With a single jerk of its head, the lion broke Kingsley-Heath’s right arm; as he punched it with his left fist, the lion bit clean through his left wrist, breaking the left arm and leaving the hand hanging by its sinews. Next it clamped his foot in its jaws, crushing the bones in it by twisting his ankle.One of the gunbearers arrived, threw himself on the animal’s back and stabbed it repeatedly with a hunting knife. With Kingsley-Heath’s foot still locked in its mouth, the lion was finally shot dead.
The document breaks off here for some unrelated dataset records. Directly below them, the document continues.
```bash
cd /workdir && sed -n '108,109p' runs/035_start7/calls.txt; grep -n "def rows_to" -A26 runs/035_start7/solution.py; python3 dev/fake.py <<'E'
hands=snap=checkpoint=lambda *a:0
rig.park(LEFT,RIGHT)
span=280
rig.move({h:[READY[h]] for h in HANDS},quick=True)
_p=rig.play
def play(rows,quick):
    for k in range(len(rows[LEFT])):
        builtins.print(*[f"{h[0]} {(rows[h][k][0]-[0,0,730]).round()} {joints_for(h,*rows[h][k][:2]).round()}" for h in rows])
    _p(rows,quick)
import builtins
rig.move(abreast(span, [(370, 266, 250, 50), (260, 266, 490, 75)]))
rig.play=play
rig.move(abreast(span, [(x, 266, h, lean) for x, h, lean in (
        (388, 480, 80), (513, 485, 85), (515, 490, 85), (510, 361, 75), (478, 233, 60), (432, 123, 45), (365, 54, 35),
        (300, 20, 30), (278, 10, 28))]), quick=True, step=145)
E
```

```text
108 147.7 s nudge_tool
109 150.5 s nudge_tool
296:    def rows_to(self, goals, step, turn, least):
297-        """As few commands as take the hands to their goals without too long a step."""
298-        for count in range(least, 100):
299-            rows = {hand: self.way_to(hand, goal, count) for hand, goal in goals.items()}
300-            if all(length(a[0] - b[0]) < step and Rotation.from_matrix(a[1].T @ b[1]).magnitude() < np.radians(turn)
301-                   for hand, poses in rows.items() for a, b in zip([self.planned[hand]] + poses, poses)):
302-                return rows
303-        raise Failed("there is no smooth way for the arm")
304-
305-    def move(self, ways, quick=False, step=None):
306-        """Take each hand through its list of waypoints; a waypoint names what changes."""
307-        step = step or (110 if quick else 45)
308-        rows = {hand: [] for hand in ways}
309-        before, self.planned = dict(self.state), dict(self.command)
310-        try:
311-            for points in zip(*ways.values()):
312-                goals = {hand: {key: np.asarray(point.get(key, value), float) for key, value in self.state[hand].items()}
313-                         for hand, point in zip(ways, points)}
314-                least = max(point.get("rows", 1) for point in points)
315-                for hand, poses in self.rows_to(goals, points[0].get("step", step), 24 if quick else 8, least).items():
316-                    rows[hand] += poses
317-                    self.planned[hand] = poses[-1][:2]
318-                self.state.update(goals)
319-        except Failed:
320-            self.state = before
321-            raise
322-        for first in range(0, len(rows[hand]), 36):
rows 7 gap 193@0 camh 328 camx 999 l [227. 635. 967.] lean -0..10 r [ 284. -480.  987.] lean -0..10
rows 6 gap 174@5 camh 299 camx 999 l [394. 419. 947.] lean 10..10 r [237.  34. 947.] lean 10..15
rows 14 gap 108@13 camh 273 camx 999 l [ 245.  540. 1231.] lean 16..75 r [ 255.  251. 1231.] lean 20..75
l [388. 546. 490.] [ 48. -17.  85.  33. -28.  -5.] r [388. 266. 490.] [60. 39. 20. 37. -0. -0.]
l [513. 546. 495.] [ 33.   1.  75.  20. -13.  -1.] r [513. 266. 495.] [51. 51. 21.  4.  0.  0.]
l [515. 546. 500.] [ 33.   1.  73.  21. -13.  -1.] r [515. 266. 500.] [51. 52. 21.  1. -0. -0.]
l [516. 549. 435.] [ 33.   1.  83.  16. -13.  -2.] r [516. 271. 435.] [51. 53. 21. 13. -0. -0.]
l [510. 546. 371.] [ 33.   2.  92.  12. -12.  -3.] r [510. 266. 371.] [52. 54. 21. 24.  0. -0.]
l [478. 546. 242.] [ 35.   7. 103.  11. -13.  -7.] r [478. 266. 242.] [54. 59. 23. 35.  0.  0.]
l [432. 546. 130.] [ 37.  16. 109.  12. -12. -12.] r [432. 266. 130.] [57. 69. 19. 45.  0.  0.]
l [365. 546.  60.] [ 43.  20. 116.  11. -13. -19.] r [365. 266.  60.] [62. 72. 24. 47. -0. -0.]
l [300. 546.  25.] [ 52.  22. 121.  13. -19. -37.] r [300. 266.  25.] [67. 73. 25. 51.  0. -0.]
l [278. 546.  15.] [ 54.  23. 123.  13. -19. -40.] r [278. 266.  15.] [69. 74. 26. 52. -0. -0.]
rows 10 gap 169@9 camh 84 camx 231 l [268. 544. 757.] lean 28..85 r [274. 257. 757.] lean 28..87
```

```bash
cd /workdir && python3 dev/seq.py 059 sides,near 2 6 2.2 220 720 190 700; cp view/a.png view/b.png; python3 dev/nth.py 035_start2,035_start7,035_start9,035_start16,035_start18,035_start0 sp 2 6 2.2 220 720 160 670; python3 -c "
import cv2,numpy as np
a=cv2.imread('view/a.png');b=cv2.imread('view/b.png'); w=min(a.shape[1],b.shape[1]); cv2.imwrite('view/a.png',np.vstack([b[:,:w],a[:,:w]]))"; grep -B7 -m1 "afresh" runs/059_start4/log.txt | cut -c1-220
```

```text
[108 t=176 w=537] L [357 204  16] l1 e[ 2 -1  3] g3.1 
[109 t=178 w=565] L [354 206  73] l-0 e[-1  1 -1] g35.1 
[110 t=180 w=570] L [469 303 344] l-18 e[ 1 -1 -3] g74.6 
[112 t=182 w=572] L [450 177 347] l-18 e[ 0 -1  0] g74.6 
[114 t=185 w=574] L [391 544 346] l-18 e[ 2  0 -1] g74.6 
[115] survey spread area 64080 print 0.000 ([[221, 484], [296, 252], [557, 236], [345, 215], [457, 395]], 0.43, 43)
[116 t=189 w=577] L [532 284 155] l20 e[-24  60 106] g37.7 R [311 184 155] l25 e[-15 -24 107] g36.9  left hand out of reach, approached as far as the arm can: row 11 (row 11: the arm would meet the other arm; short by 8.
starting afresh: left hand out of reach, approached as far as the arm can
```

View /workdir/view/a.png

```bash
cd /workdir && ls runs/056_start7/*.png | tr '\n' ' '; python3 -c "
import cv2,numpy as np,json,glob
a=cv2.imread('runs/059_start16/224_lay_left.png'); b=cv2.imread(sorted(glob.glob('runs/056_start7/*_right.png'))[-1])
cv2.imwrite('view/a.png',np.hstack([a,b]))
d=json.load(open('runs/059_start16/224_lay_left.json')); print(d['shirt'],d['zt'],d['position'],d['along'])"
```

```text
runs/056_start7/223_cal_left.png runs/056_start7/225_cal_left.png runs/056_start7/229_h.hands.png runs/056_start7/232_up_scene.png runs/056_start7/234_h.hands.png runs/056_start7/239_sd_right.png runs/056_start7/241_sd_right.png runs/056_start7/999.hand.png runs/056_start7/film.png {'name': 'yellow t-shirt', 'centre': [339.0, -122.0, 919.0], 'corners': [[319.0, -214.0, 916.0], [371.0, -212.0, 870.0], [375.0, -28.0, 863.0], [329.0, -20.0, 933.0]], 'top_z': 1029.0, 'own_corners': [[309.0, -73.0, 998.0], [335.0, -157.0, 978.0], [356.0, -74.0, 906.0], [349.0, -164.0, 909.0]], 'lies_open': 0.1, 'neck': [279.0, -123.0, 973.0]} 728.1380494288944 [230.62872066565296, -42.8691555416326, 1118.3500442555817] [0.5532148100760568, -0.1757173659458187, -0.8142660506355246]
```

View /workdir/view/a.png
The client reappeared, and with his rifle blew the creature’s jaws apart so that Kingsley-Heath’s foot could be removed.
“I was bleeding heavily … shaking uncontrollably, felt cold, and was likely to lose consciousness,” he wrote later. “I knew that if I did so, I might die.” Instead, after an agonising and protracted medical evacuation, followed by surgery and a bout of malaria, he eventually recovered.